Marketing year grain sorghum sales for the year ending August 31 totaled 197 million bushels with 10 days left in the year, up 134 million or 210% from the previous year. The total falls about 8 million below USDA’s target of 205 million with a week and a half to go. Actual shipment data is very similar. End users in China are aggressively buying U.S. grain sorghum that doesn’t have problems passing inspections at the port, even as officials search for a way to block these imports. U.S. grain sorghum is much cheaper than the expensive reserve corn that officials there would prefer end users use.

News reports indicate that several thousand Russian troops, along with tanks, crossed the border into Ukraine, taking control of areas in southeastern Ukraine. That lifted grain prices on the slim chance that things could escalate to the point of impacting exports from the region over the approaching three-day holiday weekend.

December corn continued to fail attempts to rally through the 20-day average at $3.69 throughout the day, but finally achieved the objective in the final minutes of trade. That, along with the increased Ukraine risk, could provide more support going into the three-day weekend amid a lack of harvest results from the Midwest yet. However, there’s little sense that market sentiment has changed.


Exporters sold 45.1 million bushels of soybeans in the week ending August 21. The total included net cancellations of 2.3 million bushels of old-crop soybeans and net sales of 47.4 million bushels of new-crop soybeans. China reduced previous purchases of old-crop sales by 2.0 million bushels, while buying 24.1 million new-crop bushels.

Marketing year sales for the year ending August 31 total 1.691 billion bushels, up 325 million or 24% from the previous year. The total is 51 million bushels above USDA’s target for the year, with 10 days of potential sales and/or cancellations to go. That’s a big above the normal pace of carryover, with new-crop sales already on a record pace. The data currently suggests that we will come in close to USDA’s target of 1.640 billion bushels, but USDA will once again likely have to push its new-crop export target higher, with shipments stretching port capacity through the fall into early winter; mostly going to China.

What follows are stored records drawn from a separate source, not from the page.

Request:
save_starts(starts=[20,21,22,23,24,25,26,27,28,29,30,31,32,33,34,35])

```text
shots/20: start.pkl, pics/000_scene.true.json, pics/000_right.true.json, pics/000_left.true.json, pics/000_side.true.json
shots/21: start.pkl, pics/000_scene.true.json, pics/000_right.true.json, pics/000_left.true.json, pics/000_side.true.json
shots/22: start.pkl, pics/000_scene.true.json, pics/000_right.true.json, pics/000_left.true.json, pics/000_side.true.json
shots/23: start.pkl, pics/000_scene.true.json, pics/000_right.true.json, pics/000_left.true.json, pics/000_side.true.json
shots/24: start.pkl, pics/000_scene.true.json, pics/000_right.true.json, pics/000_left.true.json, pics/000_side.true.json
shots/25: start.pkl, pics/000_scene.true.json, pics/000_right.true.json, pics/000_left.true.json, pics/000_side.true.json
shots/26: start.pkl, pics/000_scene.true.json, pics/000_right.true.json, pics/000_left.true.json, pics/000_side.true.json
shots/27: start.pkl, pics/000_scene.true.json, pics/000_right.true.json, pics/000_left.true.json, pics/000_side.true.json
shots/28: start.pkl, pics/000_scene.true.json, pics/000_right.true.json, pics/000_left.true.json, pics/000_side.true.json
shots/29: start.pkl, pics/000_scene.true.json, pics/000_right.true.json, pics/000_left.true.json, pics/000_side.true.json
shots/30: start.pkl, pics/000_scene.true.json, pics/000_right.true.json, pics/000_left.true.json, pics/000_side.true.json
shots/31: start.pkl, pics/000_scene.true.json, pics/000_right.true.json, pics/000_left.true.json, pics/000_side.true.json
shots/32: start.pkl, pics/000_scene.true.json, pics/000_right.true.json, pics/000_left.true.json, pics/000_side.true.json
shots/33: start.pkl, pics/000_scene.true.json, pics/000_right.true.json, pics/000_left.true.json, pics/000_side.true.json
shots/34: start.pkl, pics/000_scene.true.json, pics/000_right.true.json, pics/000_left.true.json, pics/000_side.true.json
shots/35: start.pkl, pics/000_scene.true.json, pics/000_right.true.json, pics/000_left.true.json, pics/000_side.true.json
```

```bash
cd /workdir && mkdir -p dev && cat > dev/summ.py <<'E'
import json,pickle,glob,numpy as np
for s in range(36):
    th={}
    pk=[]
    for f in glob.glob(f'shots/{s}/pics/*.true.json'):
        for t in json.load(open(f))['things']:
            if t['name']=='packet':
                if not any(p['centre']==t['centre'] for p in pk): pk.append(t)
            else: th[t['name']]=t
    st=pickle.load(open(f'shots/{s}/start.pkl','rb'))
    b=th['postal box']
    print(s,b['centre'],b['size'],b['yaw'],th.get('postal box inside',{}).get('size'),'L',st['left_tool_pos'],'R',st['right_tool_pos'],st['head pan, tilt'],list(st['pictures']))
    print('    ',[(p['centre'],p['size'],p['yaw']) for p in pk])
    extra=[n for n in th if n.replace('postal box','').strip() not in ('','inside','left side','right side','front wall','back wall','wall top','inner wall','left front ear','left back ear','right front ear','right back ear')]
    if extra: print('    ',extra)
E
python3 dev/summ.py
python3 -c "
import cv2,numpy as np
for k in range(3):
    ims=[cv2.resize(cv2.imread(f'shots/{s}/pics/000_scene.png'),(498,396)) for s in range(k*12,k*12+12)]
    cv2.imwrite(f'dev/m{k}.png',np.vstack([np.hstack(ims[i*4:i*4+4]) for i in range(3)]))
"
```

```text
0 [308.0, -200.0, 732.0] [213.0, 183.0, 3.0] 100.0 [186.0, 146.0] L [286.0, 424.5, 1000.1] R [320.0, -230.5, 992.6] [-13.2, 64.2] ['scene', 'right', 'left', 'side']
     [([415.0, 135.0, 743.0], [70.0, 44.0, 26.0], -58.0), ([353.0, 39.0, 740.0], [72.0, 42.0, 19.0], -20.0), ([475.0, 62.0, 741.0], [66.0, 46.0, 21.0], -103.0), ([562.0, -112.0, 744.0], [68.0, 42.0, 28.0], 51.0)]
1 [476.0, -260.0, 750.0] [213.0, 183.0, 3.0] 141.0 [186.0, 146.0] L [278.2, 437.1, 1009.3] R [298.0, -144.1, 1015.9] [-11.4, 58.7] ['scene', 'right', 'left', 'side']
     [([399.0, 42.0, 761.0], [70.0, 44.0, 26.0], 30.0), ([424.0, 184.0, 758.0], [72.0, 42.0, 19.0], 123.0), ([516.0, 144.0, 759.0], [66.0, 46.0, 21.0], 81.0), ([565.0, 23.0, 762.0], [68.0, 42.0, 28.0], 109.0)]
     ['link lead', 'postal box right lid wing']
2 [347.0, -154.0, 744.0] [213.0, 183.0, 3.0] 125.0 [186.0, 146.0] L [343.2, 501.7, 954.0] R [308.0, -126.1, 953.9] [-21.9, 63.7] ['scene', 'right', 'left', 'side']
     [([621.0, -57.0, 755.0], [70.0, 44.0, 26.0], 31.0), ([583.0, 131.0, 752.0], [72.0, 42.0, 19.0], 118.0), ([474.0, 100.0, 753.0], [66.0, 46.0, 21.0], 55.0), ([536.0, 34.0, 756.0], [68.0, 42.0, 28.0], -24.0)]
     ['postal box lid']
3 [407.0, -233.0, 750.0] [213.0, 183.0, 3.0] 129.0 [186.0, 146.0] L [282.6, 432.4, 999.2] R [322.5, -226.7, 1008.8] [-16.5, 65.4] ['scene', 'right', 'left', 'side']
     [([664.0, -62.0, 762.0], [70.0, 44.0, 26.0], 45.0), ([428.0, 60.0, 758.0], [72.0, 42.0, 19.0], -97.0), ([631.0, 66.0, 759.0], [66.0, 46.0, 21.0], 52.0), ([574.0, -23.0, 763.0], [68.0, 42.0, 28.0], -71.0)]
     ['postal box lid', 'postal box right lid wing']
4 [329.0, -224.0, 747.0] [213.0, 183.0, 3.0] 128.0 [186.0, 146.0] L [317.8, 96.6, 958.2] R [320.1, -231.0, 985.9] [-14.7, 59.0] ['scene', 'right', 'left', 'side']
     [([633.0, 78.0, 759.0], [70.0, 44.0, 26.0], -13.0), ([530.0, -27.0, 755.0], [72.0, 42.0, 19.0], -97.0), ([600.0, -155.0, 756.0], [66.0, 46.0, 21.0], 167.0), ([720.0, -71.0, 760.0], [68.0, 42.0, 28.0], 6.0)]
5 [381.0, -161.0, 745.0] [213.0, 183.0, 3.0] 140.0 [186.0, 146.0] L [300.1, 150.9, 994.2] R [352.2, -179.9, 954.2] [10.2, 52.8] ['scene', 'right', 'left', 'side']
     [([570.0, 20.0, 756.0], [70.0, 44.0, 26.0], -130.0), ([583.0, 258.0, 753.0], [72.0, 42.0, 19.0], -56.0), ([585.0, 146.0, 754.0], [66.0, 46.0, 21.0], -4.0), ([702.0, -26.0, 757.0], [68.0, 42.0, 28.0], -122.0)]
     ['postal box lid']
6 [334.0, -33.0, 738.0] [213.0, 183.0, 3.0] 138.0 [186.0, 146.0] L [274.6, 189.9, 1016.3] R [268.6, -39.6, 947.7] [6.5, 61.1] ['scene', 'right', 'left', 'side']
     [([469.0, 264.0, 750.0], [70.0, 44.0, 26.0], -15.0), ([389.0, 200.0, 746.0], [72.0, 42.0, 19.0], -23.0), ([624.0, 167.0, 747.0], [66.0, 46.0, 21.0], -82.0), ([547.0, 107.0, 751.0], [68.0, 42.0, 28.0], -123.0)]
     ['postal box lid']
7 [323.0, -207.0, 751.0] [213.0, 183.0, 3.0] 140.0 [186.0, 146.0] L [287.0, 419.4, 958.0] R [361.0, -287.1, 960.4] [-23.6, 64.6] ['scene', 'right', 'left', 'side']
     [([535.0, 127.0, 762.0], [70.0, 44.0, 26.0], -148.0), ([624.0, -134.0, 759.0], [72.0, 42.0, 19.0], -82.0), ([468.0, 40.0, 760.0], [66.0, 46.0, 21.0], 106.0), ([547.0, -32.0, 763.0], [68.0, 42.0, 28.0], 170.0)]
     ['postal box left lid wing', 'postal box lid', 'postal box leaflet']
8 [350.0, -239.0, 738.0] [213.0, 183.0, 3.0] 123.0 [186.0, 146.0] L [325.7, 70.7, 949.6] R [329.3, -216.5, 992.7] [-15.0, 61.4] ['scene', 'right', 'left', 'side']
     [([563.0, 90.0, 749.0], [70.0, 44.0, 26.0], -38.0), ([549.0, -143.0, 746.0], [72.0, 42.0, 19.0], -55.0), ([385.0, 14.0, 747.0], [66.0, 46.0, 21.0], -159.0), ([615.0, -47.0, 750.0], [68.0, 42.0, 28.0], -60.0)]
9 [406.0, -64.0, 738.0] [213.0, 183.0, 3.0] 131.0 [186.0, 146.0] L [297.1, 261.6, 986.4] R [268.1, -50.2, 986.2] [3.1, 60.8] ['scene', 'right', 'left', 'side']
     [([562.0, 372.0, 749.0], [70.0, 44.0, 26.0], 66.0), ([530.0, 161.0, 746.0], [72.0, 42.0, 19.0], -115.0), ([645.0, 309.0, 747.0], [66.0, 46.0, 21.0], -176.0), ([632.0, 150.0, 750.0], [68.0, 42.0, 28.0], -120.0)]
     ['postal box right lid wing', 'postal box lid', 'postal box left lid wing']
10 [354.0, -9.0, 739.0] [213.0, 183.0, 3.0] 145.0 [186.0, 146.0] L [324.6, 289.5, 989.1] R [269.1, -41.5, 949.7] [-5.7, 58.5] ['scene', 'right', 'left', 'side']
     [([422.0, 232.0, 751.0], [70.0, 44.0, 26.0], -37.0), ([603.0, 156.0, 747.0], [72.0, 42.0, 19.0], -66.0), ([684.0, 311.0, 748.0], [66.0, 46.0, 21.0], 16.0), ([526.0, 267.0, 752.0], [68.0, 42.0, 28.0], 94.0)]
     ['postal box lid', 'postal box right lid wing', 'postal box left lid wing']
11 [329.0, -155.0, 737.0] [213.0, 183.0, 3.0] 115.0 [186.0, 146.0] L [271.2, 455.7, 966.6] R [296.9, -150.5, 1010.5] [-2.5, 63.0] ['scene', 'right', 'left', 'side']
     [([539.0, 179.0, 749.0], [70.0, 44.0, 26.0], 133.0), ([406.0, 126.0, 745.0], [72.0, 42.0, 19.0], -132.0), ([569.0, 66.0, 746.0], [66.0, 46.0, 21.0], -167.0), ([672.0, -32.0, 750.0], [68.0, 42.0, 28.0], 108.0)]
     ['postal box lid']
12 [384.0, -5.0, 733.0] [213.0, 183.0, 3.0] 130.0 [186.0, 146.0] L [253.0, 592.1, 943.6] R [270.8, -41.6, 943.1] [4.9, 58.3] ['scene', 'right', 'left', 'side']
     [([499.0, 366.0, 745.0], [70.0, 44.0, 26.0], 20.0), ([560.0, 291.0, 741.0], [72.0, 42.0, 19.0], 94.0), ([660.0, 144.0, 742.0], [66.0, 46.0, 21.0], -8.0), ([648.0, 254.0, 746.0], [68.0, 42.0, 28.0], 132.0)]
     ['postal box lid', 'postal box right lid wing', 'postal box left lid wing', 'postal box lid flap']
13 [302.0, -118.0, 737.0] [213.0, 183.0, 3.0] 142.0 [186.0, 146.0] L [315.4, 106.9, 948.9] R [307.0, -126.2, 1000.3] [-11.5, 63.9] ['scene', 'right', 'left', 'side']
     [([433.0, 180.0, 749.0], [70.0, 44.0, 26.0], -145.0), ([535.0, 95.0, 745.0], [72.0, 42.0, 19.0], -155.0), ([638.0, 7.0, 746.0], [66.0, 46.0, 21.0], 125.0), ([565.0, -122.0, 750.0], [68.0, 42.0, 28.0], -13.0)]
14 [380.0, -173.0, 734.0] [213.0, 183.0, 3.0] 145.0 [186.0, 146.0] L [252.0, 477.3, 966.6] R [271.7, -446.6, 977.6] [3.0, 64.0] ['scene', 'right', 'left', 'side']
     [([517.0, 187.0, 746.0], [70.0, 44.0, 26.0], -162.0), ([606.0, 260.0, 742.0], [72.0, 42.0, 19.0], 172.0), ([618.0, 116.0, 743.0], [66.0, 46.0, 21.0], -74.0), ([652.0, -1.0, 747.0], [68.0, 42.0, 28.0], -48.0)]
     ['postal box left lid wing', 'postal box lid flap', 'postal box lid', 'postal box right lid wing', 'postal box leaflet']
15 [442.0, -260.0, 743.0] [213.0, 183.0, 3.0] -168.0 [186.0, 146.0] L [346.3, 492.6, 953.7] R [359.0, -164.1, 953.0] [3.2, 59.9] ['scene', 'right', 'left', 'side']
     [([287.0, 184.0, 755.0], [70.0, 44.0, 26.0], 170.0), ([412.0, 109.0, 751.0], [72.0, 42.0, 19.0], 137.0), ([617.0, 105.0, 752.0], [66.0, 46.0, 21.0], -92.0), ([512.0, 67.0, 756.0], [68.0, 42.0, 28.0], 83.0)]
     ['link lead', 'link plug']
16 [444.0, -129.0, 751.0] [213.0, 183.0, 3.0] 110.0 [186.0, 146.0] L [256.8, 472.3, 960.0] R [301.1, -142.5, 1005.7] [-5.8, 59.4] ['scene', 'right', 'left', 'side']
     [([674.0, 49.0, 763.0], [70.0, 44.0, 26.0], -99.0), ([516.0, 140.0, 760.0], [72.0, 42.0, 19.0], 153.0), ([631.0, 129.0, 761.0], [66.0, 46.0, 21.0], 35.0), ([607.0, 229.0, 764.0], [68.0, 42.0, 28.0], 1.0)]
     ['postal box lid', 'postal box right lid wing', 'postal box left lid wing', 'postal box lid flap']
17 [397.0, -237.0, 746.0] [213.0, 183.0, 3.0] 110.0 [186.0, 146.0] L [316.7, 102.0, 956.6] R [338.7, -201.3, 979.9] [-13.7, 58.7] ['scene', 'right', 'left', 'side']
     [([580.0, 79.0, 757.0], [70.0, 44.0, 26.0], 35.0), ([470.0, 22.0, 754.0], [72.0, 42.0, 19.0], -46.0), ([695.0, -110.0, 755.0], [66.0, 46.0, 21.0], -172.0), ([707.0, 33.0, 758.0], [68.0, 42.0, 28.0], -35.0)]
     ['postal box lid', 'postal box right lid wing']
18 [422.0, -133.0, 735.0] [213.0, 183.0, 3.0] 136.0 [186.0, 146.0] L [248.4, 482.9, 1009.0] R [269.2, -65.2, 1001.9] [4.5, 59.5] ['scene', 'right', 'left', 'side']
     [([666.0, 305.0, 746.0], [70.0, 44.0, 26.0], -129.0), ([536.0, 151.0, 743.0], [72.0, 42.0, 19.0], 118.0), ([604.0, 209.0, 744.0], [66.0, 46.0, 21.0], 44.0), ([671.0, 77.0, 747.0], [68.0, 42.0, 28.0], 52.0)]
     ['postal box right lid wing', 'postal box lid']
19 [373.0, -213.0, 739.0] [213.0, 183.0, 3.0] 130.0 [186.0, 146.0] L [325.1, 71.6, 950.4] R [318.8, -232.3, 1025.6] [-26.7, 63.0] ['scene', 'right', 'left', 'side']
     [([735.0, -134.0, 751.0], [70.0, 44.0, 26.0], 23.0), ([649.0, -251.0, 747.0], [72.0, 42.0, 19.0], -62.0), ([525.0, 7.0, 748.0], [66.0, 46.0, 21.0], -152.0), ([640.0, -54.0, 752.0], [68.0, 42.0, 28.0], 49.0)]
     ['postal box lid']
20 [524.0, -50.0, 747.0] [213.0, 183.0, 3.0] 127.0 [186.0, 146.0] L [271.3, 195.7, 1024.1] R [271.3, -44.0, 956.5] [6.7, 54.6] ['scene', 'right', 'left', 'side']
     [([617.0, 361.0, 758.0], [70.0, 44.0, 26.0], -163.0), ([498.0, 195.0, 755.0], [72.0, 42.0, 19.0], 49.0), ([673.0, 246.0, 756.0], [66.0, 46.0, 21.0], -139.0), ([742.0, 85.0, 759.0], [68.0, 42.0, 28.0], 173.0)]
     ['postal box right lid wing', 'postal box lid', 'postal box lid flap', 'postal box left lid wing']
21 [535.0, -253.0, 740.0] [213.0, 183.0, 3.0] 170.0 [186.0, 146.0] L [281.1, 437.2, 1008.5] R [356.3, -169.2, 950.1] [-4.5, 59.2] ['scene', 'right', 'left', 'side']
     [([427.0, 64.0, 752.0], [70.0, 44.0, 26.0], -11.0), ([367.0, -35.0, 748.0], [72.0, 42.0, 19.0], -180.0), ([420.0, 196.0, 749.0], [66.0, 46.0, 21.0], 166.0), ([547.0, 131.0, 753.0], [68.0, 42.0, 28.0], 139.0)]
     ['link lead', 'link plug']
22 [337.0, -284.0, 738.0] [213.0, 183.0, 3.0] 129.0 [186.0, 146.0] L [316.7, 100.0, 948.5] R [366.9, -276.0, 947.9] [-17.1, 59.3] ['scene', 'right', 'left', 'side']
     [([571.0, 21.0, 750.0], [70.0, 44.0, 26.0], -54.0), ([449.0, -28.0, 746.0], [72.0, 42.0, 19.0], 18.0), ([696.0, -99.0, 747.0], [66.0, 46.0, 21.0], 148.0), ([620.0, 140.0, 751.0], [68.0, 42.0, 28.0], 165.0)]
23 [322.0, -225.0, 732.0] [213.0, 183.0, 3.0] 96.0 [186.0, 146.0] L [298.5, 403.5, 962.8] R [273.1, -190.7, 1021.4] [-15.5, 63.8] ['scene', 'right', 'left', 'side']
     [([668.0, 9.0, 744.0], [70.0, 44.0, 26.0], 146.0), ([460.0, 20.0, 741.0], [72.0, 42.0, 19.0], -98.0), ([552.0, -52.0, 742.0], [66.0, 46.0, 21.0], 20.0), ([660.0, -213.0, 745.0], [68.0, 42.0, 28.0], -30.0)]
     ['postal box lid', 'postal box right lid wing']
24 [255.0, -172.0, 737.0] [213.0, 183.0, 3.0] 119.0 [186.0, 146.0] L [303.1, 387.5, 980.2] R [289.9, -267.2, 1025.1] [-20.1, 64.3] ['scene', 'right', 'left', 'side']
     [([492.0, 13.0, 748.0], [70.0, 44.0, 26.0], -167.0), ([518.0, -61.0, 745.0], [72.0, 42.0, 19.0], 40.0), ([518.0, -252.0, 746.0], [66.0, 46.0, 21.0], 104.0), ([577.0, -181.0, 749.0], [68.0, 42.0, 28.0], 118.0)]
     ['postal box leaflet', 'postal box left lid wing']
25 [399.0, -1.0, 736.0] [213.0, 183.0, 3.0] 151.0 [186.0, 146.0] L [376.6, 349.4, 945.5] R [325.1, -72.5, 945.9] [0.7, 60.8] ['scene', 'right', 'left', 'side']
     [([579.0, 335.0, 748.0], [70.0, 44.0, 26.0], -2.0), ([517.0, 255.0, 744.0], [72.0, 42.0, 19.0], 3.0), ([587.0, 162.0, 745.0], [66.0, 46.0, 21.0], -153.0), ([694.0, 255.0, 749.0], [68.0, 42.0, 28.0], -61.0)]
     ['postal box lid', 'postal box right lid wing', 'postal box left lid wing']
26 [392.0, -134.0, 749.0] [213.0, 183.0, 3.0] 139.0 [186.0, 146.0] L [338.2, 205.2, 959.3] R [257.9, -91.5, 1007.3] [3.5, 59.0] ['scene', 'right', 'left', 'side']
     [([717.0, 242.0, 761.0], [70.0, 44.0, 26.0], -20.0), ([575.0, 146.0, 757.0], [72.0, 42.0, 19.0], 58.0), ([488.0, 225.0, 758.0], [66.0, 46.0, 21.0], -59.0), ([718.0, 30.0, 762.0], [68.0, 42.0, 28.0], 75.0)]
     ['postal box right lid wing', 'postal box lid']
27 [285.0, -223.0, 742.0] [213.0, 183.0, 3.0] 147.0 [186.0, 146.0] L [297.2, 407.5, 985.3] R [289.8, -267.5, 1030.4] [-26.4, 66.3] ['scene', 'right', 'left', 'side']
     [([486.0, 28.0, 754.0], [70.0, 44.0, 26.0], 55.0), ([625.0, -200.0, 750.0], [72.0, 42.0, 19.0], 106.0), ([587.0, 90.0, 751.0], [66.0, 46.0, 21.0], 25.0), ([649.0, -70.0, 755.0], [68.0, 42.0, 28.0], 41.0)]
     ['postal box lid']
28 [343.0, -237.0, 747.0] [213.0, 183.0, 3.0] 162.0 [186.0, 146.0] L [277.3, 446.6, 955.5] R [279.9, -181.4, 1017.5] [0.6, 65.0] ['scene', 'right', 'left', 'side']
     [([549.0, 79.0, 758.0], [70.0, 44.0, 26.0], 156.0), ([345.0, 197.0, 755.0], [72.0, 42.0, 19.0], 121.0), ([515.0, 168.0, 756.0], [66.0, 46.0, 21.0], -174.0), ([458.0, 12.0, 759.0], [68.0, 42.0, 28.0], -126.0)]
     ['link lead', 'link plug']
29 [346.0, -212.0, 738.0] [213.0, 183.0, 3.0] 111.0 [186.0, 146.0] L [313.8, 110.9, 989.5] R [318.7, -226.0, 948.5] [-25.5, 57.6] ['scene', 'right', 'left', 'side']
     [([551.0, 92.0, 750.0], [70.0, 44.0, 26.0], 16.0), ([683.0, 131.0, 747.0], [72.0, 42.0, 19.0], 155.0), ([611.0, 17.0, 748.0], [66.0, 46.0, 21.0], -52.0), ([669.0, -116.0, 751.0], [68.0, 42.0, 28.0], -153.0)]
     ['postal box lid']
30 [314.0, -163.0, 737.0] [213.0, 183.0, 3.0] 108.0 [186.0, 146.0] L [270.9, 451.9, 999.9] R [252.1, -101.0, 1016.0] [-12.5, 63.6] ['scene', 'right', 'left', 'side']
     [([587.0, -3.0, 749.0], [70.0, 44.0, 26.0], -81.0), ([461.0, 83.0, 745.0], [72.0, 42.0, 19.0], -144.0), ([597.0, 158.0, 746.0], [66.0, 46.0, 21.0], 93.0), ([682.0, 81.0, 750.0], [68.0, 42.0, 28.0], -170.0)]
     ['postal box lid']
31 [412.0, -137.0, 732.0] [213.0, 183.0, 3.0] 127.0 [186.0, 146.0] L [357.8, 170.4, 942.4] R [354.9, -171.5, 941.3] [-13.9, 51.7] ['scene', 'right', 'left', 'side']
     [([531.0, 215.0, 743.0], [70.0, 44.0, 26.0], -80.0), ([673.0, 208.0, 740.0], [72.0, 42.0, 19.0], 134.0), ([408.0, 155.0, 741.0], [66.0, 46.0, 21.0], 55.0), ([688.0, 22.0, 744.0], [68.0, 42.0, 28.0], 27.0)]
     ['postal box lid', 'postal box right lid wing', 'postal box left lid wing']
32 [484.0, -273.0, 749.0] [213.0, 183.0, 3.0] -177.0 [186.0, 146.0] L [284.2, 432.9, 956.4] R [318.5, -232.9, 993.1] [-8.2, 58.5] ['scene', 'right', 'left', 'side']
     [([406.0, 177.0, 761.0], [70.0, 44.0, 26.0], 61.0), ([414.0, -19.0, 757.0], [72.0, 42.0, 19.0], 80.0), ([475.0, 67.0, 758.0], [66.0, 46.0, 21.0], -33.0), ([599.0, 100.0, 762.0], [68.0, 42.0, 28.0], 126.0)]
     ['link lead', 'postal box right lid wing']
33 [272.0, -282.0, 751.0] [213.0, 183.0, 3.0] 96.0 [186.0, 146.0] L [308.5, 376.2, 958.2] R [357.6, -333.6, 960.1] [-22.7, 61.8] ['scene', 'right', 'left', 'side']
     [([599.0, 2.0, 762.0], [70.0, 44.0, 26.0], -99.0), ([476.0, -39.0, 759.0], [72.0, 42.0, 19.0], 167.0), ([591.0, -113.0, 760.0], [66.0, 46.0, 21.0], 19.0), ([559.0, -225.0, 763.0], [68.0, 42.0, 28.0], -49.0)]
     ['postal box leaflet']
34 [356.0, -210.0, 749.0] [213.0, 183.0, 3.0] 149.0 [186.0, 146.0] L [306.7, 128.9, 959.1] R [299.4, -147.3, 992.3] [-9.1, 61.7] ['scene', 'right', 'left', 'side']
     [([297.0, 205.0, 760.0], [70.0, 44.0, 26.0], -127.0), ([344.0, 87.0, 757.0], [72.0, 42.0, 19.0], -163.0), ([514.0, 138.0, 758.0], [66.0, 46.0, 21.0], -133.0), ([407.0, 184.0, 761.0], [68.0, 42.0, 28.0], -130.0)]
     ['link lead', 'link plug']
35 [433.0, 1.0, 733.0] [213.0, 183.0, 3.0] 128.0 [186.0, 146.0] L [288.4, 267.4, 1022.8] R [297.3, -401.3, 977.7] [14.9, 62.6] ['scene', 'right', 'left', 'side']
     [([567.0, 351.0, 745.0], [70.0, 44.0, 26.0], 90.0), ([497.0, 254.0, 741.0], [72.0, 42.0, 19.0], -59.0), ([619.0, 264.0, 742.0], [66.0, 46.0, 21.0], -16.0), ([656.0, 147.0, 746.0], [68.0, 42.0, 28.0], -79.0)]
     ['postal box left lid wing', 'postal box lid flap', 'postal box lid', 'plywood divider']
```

Soymeal sales are slowing, with the latest week’s net sales of just 1.1K tons, while new-crop sales were at a modest 76.1K tons. There were net reductions of 11.3K tons of old-crop soyoil during the week, with no new-crop sales.

September soymeal rallied more than $20 at one point today, with September soybeans up nearly 40 cents at one point. However, these contracts are thinly traded ahead of the delivery period and it didn’t take much of a shift in dynamics to pull prices off their highs. In fact, the September soybean contract ended up nearly 50 cents off its session high with losses of 12 cents on the day.

November bounced off recent lows, garnering strength from strong export demand, moving 5 cents higher on the day. However, the overall tone remains bearish, with traders sensing that Sudden Death Syndrome will not be a big enough problem to offset the large supplies coming.


Exporters sold 14.8 million bushels of wheat in the week ending August 21, up from 7.7 million the previous week, but down from the five-year average for the week of 22.8 million. Brazil bought another 3.5 million bushels of U.S. hard red winter wheat in the week, while taking shipment of 1.2 million of the same. Millers there continue to buy U.S. wheat, mostly hard red winter, even though they now have to pay a 10% import tariff.

Marketing year sales to all destinations total 414 million bushels, down 143 million or 26% from the previous year. Sales to date exceed the seasonal pace needed to reach USDA’s target by May 31 by 34 million bushels, down from 40 million the previous week.

Wheat quickly rallied to double-digit gains this morning on escalation of the war in Ukraine as Russian troops and tanks pour across the border. The risk of exports being significantly impacted for a long period of time remains low, but traders still wanted to add risk premium ahead of a three-day holiday weekend just in case.

Chicago and Kansas City managed to rally to three-week highs, but then prices pulled well off those highs late in the session as day traders took profits. This suggests a lack of conviction at this time of the Ukraine story being a long-term bullish factor for the wheat market.


Beef export sales improved to 11.7K metric tons in the week ending August 21, up from 7.3K the previous week, but closer to the middle of this year’s range of sales. Actual shipments totaled 14.0K tons, which was closer to the high end of the range for the year.

Live cattle futures firmed today as traders started to believe that this week’s cash could build on last week’s late strength. Supplies of cattle remain tight. The trade believes that they will increase next month. Demand for ground beef remains quite resilient and packer margins remain solid, near $60 per head. Yet, the chart signals would continue to argue that this is a correction in an otherwise down-trending market as we head into the fall.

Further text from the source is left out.